La wine list media, nei ristoranti dell’estate della frenata dei consumi, delle spiagge vuote, e della povertà vacanziera, presenta vini no name, spesso spillati dal bag in box (sì, succede anche questo), spesso si riporta solo il nome del vitigno, mai a meno di sei euro. Da un lato, sui media tradizionali, sui social, nei magazine non solo di settore, pagine di story telling, sul territorio (terroir,pardon!) sulle pratiche agricole virtuose, sulla ricerca anche grafica, legata al vino e alla sua bottiglia, dall’altro, calici di vetro che arrivano al tavolo già pieni, nel silenzio assordante degli operatori che spesso ne sanno descrivere solo il colore, ovviamente solo in italiano.

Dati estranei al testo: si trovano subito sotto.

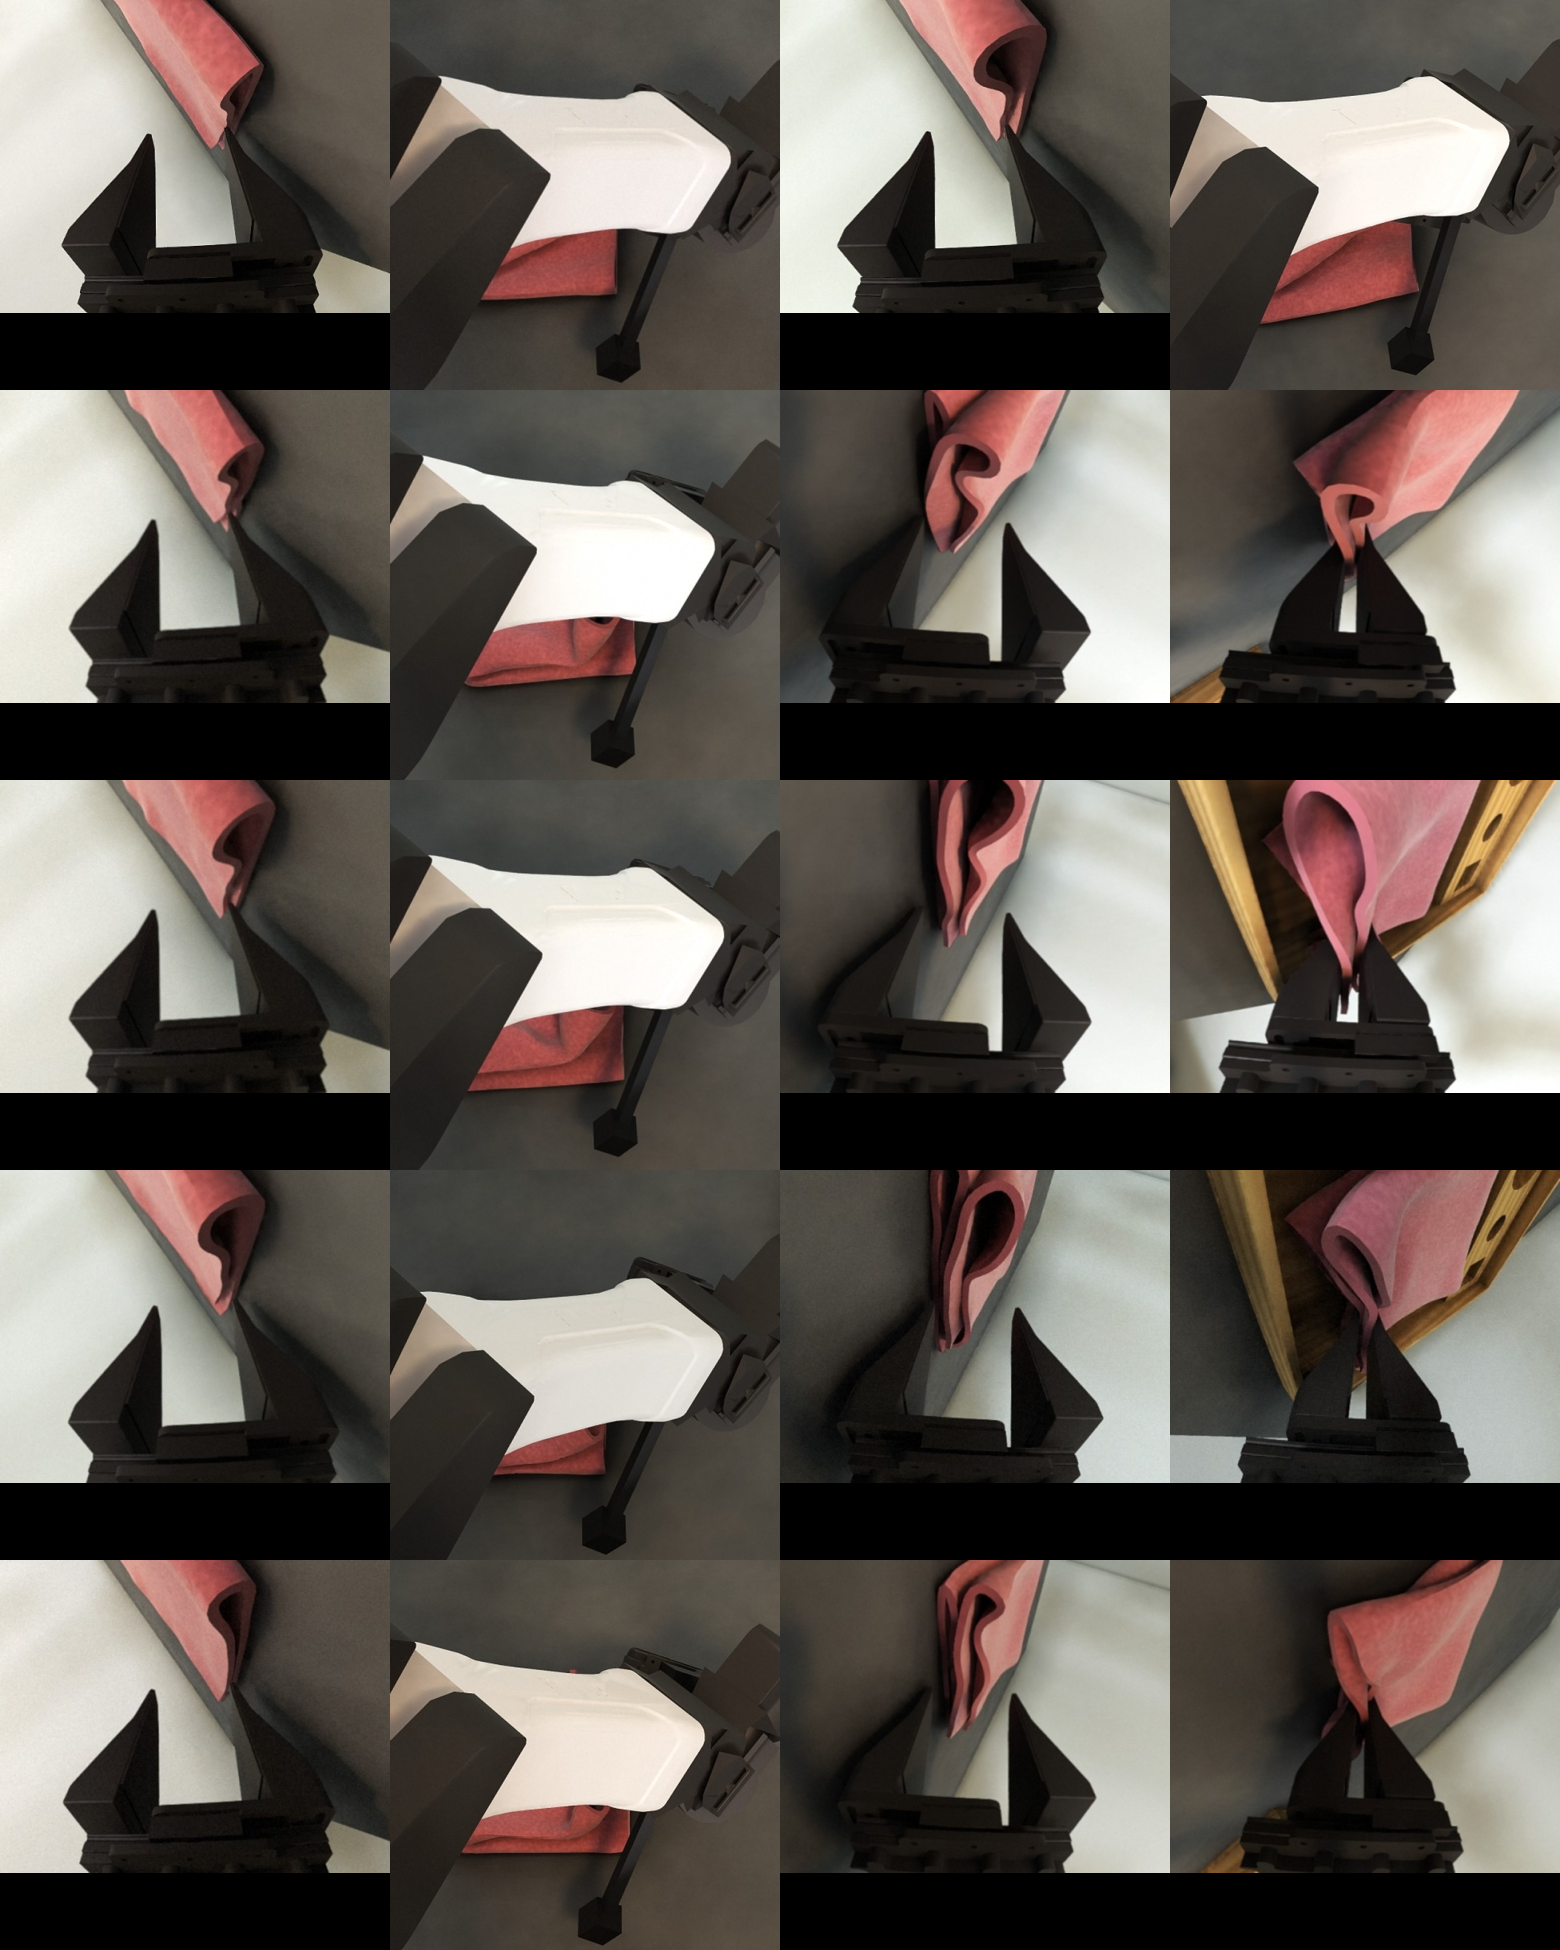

Questo sembra essere lo stato dell’arte del wine service nella maggior parte della ristorazione italiana che si lamenta, nell’Italia del calo dei consumi del vino, nell’Italia che volta le spalle al liquido della gioia, in favore di cose arancioni piene di ghiaccio, e altre, malinconiche, bevande allegre. I clienti si rifiutano di spendere 50 euro per bottiglie che ne costano 5, (nell’era delle wine app e delle enoteche online era prevedibile), bene io elimino la mescita e offro a prezzo fisso e insensato un vino specificando solo l’uva di cui è fatto che arriva al tavolo già dentro il calice.
Su queste basi o con queste premesse possiamo solo prepararci al disastro, che infatti si sta avvicinando, sorso dopo sorso. Se da un lato nonostante dazi e turbolenze economiche di ogni tipo l’attenzione verso il vino italiano nel mondo cresce, come la conoscenza che di questo mondo i turisti hanno, durante i pranzi e le cene vacanziere, l’unica opzione per chi desideri un calice di vino è di dovere strapagare vino scadente, a volte nemmeno versato da una bottiglia. Una ristorazione al collasso che si aggrappa a questo tipo di pratiche di pura estrazione speculativa, una ristorazione che vive il vino come mera cash cow con cui gonfiare il conto finale ad un consumatore medio sempre più impoverito e sospettoso, è una ristorazione che si avvia ad una morte lenta e dolorosa e che trascina con sé un’intera filiera produttiva.
Le uniche motivazioni razionali, commerciali ed etiche per giustificare ricarichi sul vino che vadano oltre il 200% (che già non è proprio poco) sarebbero due:
1) La presenza al tavolo di un sommelier pagato da sommelier in grado di raccontare e servire il vino in maniera se non consona almeno umana. Tuttavia la presenza del sommelier nel panorama della ristorazione italiana, sopravvive (e non sempre), solo negli stellati e nel fine dining (categoria che sempre più spesso è autocertificata non si sa su quali basi ma questo è argomento per un altro pezzo), in tutte le altre insegne, nessuna delle persone ha all’attivo non dico una formazione (non sia mai), ma almeno qualche assaggio dei vini presenti in carta.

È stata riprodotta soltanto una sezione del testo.